Perhaps you’ve seen the ads for Grand Casino, that Minnesota hub of gaming activity. They tend to feature real guests who have been lucky in love or winnings. One recent commercial featured a smiling guy who won a brand new Cadillac.
If you are a lucky winner of nearly any sort of contest or TV game show, you are bound to be a very happy camper. What you may not be fully aware of, however, is that when you win something as big as a $50,000 car, there are tax implications and you can be sure that tax officials will be watching to see that tax issues are resolved. Such matters are not ones to leave on the back burner. To avoid additional penalties and interest, it’s better to take action.
Not every act of largesse by a TV show host necessarily triggers tax obligations, however. This is something that comedian John Oliver recently put on display. In one episode of his popular show, “Last Week Tonight,” the British satirist aimed barbs at the debt-buying industry in the United States. He described how debt is often sold and written off and how lax government regulation makes it easy for unscrupulous companies to viciously go after unwitting consumers to collect alleged debt.
Oliver finds this unforgivable. To make his point he revealed that he had set up his own debt collection company and that he paid about $60,000 for nearly $15 million of medical debt for some 9,000 consumers. He then proceeded to forgive that debt by turning over the whole book of business to a non-profit organization called RIP Medical Debt, which handled the actual administration of the move.

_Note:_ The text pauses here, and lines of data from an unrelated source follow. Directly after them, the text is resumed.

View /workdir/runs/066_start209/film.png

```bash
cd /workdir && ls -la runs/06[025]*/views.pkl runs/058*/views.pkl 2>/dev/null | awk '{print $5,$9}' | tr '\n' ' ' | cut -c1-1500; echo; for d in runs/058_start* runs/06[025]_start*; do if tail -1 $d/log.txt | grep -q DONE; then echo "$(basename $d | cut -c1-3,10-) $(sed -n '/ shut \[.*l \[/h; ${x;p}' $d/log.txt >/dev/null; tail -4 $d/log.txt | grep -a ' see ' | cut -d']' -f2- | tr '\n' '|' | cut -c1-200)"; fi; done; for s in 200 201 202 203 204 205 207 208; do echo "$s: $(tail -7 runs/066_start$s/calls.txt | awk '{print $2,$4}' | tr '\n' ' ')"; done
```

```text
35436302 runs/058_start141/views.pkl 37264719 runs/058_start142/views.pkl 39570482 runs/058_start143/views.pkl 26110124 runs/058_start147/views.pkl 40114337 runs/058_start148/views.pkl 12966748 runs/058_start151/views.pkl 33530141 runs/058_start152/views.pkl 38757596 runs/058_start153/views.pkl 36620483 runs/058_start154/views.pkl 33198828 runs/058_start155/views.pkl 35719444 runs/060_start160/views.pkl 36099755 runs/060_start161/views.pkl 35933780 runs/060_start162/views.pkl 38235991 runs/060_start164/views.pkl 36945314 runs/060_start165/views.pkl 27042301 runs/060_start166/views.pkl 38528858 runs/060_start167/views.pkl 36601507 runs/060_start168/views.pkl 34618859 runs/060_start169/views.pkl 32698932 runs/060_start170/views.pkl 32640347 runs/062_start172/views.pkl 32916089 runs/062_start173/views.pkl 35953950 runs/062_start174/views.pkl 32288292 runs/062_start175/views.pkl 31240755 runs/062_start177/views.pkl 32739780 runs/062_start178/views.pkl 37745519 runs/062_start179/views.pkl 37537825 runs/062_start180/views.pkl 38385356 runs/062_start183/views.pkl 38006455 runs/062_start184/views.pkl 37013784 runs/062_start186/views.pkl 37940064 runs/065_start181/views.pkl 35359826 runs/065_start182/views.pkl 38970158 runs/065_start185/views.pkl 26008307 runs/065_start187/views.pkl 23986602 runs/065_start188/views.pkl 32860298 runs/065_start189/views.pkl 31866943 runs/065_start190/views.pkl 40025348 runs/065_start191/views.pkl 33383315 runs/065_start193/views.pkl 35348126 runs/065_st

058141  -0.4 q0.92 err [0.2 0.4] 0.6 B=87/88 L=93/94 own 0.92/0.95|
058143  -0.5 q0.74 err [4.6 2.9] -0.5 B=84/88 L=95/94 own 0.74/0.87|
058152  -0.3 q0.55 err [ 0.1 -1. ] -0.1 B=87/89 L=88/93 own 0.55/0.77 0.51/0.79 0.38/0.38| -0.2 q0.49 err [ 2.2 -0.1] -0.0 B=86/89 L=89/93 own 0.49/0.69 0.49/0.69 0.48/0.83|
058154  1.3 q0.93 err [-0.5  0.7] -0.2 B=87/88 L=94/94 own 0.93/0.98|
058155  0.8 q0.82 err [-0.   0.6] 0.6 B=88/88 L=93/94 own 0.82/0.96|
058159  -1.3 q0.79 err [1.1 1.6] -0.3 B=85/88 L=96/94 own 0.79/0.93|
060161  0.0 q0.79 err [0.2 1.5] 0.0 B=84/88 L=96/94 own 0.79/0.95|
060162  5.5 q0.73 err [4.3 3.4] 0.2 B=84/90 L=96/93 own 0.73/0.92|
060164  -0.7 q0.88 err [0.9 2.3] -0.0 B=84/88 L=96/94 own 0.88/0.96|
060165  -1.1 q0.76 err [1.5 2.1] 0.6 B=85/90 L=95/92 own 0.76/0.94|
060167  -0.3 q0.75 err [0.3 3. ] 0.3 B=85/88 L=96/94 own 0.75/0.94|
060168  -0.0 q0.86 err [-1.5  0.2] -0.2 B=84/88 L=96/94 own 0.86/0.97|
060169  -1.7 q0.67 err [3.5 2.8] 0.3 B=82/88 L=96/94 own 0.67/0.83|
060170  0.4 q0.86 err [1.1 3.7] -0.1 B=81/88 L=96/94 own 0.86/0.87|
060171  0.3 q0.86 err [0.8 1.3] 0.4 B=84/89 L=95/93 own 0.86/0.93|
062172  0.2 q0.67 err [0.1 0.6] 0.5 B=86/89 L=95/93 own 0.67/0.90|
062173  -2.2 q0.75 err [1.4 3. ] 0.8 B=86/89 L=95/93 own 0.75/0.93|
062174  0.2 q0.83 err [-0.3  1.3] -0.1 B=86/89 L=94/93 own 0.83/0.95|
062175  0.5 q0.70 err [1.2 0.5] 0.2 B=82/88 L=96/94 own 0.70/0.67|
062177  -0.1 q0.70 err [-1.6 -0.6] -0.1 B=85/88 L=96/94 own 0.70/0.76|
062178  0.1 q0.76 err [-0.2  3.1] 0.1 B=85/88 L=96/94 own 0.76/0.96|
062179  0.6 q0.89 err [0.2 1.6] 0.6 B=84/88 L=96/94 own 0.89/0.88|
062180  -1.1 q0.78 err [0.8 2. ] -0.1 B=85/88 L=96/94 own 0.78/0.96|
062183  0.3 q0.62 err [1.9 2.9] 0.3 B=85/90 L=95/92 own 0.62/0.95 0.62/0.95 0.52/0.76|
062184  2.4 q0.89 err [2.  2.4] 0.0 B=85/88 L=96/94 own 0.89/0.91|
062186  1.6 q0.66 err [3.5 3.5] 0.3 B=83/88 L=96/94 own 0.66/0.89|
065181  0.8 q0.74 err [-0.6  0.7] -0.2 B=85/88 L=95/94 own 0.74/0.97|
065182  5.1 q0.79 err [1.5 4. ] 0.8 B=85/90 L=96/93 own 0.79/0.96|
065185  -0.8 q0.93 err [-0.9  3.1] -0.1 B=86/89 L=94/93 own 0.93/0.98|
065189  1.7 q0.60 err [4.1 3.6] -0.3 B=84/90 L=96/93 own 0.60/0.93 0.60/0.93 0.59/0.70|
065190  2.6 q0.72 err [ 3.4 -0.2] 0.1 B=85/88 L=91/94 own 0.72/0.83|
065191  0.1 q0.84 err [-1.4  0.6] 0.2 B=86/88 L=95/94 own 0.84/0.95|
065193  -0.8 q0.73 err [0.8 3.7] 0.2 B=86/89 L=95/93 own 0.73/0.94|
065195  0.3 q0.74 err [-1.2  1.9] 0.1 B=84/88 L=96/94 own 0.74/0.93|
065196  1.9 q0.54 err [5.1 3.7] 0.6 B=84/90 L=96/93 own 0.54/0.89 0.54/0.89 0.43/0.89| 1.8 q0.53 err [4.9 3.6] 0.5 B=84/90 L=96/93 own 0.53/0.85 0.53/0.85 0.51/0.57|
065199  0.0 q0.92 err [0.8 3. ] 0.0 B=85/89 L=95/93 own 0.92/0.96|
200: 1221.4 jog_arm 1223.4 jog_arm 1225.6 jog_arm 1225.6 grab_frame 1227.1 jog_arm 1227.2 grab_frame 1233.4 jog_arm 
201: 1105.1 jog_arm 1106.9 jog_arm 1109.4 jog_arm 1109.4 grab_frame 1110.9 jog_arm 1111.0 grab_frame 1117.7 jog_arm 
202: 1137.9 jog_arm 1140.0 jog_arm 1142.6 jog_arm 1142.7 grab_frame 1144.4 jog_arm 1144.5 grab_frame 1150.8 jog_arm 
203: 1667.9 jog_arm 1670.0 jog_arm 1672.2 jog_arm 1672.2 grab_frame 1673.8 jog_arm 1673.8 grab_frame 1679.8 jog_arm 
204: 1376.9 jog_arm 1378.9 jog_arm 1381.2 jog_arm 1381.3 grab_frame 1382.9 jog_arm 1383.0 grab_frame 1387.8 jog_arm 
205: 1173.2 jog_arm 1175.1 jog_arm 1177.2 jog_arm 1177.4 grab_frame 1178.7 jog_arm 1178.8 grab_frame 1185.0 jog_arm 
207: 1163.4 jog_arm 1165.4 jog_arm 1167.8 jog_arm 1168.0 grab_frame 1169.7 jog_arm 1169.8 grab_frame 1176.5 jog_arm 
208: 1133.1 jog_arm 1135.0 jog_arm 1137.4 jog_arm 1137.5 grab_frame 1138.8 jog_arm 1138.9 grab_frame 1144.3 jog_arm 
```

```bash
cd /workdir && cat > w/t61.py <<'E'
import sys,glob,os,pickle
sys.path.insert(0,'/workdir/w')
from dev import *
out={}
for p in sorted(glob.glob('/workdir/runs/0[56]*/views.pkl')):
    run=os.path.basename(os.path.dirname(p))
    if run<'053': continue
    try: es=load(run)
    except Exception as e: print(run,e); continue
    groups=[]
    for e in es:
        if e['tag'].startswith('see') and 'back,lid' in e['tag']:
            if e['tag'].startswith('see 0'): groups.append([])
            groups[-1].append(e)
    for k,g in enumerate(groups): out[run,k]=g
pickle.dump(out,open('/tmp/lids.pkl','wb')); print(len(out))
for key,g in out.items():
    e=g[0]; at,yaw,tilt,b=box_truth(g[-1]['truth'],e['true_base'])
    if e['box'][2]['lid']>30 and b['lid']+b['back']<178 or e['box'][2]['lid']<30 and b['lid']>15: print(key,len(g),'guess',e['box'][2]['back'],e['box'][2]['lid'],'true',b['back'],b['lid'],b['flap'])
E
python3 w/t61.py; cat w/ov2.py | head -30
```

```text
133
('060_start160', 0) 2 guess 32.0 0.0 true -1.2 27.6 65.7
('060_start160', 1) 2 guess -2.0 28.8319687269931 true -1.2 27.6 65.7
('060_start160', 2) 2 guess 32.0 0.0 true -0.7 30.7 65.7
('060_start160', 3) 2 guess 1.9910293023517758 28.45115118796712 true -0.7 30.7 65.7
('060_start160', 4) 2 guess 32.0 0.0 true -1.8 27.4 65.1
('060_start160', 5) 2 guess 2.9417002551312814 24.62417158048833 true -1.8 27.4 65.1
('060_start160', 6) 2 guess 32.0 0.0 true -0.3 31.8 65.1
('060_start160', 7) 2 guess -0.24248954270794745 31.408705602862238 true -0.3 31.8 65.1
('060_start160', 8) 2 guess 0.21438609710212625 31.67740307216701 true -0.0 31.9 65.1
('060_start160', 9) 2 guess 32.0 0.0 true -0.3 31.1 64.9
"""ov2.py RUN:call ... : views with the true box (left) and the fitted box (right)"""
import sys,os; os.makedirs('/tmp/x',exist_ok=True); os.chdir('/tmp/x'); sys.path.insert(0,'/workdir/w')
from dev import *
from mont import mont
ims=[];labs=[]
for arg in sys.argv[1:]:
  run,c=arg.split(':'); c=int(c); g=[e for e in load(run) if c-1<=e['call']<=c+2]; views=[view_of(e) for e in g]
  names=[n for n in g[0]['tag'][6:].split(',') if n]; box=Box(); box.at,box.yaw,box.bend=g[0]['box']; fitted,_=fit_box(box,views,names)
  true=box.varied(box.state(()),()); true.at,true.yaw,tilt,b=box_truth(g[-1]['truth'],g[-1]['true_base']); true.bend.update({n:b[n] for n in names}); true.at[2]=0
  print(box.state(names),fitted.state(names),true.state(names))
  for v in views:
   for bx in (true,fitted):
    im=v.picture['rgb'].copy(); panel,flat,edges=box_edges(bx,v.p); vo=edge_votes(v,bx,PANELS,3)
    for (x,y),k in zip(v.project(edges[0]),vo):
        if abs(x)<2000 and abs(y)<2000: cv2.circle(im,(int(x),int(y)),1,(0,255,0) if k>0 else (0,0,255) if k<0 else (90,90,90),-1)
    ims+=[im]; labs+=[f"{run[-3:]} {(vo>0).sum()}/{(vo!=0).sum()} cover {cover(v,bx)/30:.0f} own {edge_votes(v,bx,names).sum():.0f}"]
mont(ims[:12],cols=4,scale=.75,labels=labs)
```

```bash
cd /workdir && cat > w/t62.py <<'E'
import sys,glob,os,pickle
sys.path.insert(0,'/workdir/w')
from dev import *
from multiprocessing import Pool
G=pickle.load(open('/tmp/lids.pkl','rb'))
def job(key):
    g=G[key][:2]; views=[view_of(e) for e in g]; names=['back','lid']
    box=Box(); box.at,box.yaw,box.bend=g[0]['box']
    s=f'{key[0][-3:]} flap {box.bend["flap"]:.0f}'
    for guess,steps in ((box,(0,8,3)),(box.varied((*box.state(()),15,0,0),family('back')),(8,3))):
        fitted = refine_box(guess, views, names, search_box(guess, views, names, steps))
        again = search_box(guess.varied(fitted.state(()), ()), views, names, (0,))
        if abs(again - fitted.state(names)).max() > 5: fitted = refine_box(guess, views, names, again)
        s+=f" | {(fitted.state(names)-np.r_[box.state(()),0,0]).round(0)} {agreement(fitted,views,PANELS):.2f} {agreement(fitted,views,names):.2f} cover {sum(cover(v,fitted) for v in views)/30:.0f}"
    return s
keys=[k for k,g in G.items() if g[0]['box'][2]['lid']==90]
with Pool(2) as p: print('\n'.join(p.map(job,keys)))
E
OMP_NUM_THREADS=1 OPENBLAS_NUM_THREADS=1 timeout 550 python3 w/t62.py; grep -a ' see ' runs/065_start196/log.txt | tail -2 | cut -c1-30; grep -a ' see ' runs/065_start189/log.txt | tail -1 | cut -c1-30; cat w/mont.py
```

Legal observers say the theory behind why this gift comes with no tax strings attached is that there’s a section of the IRS code that says, “no income shall be realized from the discharge of indebtedness to the extent that payment of the liability would have given rise to a deduction.”
In other words, the gift isn’t taxable because if the medical debt had been paid, the debtors might have been able to claim a deduction. Since the debt wasn’t paid, no deduction was claimed and the debtors realized no income as a result.
This may seem like splitting hairs to some. We suggest it’s more a matter of knowing the law.